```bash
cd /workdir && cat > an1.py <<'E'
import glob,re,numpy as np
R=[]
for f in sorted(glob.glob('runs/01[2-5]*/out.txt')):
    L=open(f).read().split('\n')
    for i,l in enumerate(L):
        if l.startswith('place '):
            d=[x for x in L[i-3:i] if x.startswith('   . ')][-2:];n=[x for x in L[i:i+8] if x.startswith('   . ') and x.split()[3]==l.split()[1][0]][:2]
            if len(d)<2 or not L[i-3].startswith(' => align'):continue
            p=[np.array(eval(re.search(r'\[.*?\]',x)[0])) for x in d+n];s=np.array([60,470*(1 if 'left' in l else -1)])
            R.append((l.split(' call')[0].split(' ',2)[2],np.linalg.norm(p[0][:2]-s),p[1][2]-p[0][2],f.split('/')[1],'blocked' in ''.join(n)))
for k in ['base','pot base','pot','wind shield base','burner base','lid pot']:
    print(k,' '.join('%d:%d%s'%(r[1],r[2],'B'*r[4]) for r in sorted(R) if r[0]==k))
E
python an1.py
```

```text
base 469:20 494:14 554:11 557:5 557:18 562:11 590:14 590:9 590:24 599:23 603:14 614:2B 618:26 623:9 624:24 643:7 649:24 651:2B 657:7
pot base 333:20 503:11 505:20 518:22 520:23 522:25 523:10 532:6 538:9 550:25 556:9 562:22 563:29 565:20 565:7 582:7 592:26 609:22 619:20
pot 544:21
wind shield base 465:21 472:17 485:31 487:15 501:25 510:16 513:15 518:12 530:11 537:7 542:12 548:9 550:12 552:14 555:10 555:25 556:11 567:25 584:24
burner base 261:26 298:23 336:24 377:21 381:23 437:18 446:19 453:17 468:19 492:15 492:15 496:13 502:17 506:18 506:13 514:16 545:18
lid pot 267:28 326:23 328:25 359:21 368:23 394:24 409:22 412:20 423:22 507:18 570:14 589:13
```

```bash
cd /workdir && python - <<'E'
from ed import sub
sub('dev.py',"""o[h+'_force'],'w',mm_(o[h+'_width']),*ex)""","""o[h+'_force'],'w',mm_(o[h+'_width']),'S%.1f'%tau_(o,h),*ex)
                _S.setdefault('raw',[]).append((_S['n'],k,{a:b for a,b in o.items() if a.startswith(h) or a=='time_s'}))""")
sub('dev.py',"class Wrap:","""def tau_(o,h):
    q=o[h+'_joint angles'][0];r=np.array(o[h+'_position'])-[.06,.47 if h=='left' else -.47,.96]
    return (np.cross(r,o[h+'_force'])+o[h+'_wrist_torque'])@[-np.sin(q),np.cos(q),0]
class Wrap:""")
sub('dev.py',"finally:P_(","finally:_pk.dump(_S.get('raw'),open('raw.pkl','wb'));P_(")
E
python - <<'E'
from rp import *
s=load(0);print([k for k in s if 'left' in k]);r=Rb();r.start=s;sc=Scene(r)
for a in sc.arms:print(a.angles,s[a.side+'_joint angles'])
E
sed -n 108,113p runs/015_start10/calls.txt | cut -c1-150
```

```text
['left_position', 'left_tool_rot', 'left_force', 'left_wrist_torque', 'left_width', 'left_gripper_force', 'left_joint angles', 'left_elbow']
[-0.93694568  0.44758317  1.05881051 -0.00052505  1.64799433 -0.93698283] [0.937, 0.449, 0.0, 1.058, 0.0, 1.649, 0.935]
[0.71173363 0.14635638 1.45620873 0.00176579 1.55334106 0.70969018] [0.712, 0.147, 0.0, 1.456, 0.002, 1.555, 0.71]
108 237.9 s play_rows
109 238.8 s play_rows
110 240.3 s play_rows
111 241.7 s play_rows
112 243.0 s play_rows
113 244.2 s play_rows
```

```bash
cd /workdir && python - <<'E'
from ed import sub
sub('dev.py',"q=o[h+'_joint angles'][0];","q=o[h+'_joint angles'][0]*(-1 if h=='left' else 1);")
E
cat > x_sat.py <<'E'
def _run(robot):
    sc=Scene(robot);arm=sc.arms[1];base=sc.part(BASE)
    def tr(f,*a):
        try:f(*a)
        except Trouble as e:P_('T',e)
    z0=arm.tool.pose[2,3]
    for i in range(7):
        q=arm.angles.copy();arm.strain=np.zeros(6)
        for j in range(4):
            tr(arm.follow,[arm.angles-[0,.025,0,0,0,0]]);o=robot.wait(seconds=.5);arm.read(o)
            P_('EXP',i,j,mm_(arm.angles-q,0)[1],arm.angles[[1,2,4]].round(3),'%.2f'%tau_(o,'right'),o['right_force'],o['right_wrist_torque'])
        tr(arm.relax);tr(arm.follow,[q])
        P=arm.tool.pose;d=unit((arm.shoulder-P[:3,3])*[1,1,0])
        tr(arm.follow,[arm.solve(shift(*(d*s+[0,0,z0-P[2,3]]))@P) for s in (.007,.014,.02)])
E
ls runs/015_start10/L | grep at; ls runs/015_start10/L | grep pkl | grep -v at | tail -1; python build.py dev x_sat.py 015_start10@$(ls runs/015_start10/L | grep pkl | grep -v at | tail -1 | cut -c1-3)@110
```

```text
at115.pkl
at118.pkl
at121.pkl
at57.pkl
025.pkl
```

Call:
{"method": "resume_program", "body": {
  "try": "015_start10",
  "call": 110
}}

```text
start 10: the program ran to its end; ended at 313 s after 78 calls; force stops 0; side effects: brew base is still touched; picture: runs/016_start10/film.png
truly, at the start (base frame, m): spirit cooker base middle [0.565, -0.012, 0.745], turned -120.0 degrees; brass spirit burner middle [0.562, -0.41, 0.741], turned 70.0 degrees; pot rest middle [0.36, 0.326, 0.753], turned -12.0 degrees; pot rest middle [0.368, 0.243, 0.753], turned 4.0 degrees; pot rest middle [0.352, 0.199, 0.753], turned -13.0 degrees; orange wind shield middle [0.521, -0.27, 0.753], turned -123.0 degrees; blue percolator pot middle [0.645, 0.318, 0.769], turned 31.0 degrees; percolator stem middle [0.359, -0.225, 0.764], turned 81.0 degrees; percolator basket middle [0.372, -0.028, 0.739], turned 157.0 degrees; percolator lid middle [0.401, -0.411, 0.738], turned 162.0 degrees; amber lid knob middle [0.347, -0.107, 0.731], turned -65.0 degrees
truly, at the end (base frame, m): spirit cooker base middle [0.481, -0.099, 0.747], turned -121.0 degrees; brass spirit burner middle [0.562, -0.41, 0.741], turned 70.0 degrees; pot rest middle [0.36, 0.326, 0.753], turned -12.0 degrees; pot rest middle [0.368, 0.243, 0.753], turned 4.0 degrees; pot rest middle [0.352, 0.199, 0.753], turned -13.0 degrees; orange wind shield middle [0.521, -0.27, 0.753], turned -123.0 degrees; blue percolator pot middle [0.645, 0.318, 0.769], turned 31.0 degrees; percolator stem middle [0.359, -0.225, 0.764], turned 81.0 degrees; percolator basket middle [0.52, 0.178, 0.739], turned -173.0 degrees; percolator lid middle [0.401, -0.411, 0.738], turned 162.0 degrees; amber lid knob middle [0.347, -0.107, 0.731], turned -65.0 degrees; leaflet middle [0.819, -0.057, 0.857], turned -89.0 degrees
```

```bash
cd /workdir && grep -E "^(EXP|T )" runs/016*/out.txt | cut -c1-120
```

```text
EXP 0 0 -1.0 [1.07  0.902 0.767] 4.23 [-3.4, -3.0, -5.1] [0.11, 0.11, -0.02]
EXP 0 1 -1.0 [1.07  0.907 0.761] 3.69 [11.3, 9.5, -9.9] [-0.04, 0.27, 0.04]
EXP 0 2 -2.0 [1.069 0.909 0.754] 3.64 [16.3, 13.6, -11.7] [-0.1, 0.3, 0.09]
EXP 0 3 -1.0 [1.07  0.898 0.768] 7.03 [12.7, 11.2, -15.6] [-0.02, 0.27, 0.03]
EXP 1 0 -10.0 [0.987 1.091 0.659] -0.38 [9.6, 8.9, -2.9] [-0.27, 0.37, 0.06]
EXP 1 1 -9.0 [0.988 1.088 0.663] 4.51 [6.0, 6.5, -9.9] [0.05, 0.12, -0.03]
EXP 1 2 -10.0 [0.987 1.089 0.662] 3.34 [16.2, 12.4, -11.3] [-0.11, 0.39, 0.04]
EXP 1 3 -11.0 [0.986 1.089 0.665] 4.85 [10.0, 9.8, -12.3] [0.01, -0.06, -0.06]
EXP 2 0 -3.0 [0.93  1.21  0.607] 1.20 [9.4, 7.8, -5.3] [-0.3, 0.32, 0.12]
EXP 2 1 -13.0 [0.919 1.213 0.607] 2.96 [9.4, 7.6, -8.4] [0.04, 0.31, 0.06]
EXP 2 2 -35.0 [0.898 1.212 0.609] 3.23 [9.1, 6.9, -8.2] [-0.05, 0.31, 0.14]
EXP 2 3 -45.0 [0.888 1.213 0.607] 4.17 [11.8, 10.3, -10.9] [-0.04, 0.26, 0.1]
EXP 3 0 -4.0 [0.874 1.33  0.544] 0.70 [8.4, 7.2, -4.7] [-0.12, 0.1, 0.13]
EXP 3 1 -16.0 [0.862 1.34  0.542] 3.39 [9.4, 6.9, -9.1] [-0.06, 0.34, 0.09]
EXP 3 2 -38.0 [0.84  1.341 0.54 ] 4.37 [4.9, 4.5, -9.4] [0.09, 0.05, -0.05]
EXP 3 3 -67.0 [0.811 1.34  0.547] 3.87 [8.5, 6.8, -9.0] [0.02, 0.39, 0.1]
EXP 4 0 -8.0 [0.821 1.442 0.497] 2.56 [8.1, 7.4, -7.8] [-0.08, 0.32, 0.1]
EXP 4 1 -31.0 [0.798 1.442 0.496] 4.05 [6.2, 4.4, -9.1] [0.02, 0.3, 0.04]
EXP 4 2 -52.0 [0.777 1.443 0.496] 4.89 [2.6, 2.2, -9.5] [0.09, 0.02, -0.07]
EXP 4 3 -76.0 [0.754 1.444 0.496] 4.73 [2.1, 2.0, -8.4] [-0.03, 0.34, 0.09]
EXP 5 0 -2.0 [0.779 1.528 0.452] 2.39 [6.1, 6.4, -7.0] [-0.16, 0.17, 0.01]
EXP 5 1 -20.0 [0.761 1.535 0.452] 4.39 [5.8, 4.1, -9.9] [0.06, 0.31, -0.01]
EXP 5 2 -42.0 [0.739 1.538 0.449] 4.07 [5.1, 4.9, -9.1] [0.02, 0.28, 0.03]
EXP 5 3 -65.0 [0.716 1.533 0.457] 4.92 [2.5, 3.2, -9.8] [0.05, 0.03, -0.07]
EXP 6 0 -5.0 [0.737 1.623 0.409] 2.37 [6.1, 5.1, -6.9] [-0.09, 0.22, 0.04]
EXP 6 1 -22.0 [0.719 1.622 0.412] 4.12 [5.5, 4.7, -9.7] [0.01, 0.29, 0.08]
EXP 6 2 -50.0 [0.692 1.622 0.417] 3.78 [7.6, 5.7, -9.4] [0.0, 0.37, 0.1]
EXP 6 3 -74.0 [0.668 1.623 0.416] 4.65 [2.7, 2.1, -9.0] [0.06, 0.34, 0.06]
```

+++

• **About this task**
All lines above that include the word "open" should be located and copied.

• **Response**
    L=open(f).read().split('\n')
sub('dev.py',"finally:P_(","finally:_pk.dump(_S.get('raw'),open('raw.pkl','wb'));P_(")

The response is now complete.